Question

At what angular speed should the earth rotate so that a body situated on the equator becomes weightless?
(Acceleration due to gravity $=9.8 m/s^{2}$, radius of the earth $=6400km$)

Answer 1

Hint: The gravity experienced by a body increases from the equator to the poles. This is because the earth is not a perfect circle. It is slightly flattened at the poles, forming an irregularly shaped ellipsoid. Thus, there is a difference in the radius of the earth along the poles and the equator.

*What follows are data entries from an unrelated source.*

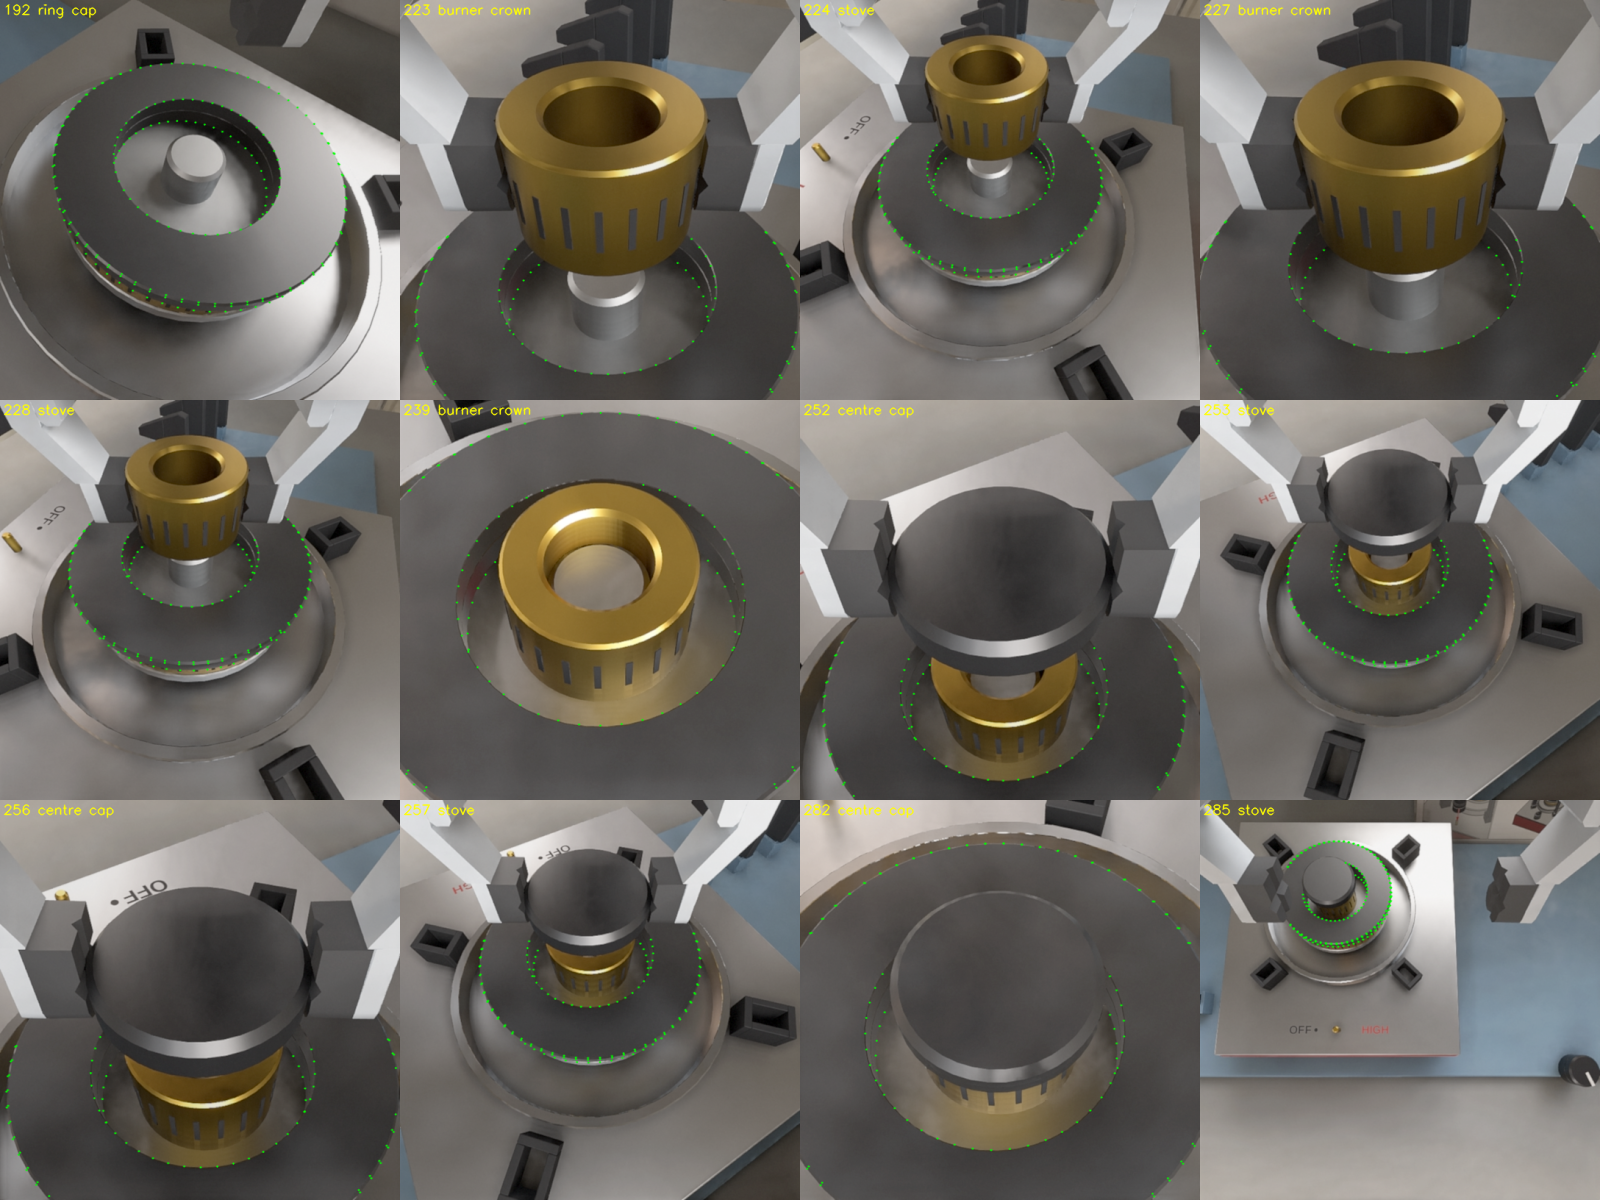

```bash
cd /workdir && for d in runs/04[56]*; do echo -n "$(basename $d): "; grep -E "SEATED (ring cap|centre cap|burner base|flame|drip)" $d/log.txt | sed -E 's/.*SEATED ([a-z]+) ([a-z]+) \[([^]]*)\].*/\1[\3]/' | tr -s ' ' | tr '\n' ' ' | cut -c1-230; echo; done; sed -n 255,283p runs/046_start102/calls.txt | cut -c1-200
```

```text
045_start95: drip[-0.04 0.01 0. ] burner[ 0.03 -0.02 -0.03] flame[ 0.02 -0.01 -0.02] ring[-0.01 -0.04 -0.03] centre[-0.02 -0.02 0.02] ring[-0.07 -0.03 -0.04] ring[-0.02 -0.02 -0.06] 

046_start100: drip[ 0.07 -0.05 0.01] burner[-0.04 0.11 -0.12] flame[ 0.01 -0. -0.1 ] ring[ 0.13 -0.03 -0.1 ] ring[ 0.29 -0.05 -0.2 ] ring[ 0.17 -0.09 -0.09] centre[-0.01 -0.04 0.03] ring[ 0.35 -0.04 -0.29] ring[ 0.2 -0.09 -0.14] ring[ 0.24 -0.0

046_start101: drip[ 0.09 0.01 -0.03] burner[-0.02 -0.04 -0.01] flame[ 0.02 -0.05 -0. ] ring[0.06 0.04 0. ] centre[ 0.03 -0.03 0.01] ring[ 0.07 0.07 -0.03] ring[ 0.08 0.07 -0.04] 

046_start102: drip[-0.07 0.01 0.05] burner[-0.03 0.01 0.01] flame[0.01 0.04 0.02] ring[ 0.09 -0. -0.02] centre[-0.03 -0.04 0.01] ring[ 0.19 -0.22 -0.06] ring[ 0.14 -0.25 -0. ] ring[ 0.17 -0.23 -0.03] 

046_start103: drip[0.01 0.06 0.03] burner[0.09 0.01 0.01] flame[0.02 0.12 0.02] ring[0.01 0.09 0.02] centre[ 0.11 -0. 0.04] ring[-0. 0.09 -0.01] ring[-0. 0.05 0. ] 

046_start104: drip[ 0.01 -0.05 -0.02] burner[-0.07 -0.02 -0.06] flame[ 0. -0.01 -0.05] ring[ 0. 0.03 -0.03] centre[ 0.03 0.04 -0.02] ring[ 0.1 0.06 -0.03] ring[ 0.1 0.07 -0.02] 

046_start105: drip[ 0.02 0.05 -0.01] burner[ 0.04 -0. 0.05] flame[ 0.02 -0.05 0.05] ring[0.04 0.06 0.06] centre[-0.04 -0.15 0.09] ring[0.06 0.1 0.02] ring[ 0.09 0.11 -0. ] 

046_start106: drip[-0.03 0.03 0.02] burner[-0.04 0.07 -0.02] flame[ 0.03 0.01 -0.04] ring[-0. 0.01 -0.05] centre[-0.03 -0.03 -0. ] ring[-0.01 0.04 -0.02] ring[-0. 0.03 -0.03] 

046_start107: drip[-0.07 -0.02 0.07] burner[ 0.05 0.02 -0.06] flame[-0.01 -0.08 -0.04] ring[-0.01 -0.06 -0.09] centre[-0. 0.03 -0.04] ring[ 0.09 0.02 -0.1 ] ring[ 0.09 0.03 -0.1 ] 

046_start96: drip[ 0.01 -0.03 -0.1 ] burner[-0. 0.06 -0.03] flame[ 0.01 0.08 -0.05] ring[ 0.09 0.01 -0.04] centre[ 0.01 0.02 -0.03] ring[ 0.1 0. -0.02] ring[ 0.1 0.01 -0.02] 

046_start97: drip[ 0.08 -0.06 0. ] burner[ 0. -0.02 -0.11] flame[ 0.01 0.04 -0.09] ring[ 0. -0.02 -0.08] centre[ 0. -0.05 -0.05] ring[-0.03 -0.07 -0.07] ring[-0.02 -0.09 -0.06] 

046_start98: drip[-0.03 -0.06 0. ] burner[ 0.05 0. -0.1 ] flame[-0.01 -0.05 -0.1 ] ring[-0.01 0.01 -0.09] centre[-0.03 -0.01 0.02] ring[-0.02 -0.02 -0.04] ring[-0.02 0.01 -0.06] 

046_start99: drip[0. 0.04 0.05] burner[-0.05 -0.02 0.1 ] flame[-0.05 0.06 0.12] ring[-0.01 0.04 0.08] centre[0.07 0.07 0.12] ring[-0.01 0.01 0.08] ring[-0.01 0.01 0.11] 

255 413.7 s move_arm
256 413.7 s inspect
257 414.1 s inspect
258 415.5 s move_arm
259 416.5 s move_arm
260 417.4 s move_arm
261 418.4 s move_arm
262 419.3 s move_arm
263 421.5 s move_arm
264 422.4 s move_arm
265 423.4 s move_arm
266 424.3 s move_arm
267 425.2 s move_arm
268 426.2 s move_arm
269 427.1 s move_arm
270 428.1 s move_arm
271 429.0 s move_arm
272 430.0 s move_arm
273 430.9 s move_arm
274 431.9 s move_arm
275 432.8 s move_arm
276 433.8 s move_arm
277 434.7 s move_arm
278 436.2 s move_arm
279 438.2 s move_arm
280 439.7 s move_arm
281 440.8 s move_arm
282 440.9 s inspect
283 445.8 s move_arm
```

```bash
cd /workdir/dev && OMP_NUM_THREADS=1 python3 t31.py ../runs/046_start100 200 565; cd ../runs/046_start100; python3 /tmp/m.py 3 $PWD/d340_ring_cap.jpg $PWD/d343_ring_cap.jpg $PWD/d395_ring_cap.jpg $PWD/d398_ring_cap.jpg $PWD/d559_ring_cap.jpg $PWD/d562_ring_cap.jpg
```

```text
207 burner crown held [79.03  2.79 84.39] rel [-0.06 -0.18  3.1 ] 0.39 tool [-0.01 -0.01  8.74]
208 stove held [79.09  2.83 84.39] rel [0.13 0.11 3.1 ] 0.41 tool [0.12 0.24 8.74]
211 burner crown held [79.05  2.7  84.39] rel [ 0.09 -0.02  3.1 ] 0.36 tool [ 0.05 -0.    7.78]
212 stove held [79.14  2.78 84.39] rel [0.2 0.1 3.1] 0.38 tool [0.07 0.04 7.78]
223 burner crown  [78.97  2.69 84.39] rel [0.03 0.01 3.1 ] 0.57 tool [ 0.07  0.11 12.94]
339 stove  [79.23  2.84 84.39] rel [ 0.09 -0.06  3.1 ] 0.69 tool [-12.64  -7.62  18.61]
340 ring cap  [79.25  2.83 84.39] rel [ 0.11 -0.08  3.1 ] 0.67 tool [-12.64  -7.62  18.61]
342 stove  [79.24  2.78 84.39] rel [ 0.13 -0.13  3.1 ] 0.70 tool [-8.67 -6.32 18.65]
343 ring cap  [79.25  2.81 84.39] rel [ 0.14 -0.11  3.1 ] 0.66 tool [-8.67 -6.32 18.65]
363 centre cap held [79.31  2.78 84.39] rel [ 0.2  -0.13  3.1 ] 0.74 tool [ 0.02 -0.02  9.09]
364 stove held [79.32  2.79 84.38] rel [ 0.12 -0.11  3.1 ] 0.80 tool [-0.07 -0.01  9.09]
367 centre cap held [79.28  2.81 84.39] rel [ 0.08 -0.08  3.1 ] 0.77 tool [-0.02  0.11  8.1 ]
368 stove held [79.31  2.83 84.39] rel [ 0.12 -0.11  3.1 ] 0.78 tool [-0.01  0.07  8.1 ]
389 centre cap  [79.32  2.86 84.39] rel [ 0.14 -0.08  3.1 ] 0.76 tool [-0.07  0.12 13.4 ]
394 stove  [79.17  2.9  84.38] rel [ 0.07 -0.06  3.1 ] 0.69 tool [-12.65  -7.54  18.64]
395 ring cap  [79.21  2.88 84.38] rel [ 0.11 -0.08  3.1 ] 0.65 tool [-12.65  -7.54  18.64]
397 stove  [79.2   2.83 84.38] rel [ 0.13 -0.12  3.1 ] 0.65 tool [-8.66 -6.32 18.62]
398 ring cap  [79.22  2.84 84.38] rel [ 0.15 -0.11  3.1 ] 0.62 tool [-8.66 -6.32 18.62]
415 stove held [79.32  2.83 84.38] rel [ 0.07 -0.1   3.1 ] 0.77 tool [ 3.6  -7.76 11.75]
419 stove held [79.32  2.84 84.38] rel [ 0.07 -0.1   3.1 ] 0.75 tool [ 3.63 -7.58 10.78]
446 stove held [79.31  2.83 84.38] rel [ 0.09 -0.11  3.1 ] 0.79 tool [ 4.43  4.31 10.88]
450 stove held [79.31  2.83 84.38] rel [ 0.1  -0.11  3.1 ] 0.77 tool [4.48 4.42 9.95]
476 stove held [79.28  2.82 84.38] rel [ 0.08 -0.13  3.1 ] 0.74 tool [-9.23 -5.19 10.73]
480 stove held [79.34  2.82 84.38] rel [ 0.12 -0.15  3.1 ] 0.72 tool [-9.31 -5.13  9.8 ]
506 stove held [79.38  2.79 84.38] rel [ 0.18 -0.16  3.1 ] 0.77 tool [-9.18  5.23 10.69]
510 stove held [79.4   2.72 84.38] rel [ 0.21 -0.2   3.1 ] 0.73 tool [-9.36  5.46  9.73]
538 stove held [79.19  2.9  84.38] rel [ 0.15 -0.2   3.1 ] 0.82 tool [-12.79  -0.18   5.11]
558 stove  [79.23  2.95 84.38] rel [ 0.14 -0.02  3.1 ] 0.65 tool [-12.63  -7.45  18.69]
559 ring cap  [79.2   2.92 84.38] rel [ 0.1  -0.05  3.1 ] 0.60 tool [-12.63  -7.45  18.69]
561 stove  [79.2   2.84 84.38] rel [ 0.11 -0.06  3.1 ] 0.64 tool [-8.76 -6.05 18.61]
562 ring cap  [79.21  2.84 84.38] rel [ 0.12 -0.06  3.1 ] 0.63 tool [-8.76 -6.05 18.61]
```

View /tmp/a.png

Formula used: $W\prime=W-mR_{e}\omega^{2}\cos^{2}\phi$

Complete step-by-step answer:
The radius of the earth along the poles is slightly larger than along the earth. This is due to the irregularity on the earth. Hence, earth is in the shape of an irregular ellipsoid and not a perfect circle. This difference in radius affects the gravitational force on the earth. This in turn affects the weight of the body. The apparent weight of the body on the equator is given by:
$W\prime=W-mR_{e}\omega^{2}\cos^{2}\phi$
$mg\prime=mg-mR_{e}\omega^{2}\cos^{2}\phi$
Where $m$ is the mass of the object, $g$ acceleration due to gravity, $g\prime$ is the acceleration due to gravity at equator, $R_{e}$ is the radius of the earth , $\omega$ is the angular velocity of the earth and $\phi$ is the angle the body forms with the center of the earth.
Weightlessness occurs when the resultant force acting on a body becomes zero.
Since, the body becomes weightless on the equator,
$mg\prime =0$ and $\phi=0^{\circ}$
$0=mg-mR_{e}\omega^{2}cos^{2}0$
Dividing by mass on both the sides
$g-R_{e}\omega^{2}=0$
$g=R_{e}\omega^{2}$
Given that, acceleration due to gravity $g=9.8 m/s^{2}$, radius of the earth $R_{e}=6400km$)
Substituting the values, we get
$\omega^{2}=\dfrac{g}{R_{e}}$
$\omega=\sqrt{(\dfrac{g}{R_{e}})}=\sqrt{(\dfrac{9.8}{6.4\times 10^{6}})}$
$\omega=1.23\times 10^{-3} rad/sec$
Hence, for the body on the equator to become weightless, the earth must spin at $\omega=1.23\times 10^{-3} rad/sec$

Note: The shape of earth is ellipsoidal and not spherical, this causes a difference in the radius of the earth along the equator and the poles, which in turn affect the gravitational force and hence the mass of the body at the equator and the poles. Be careful with the units and the angle $\phi$.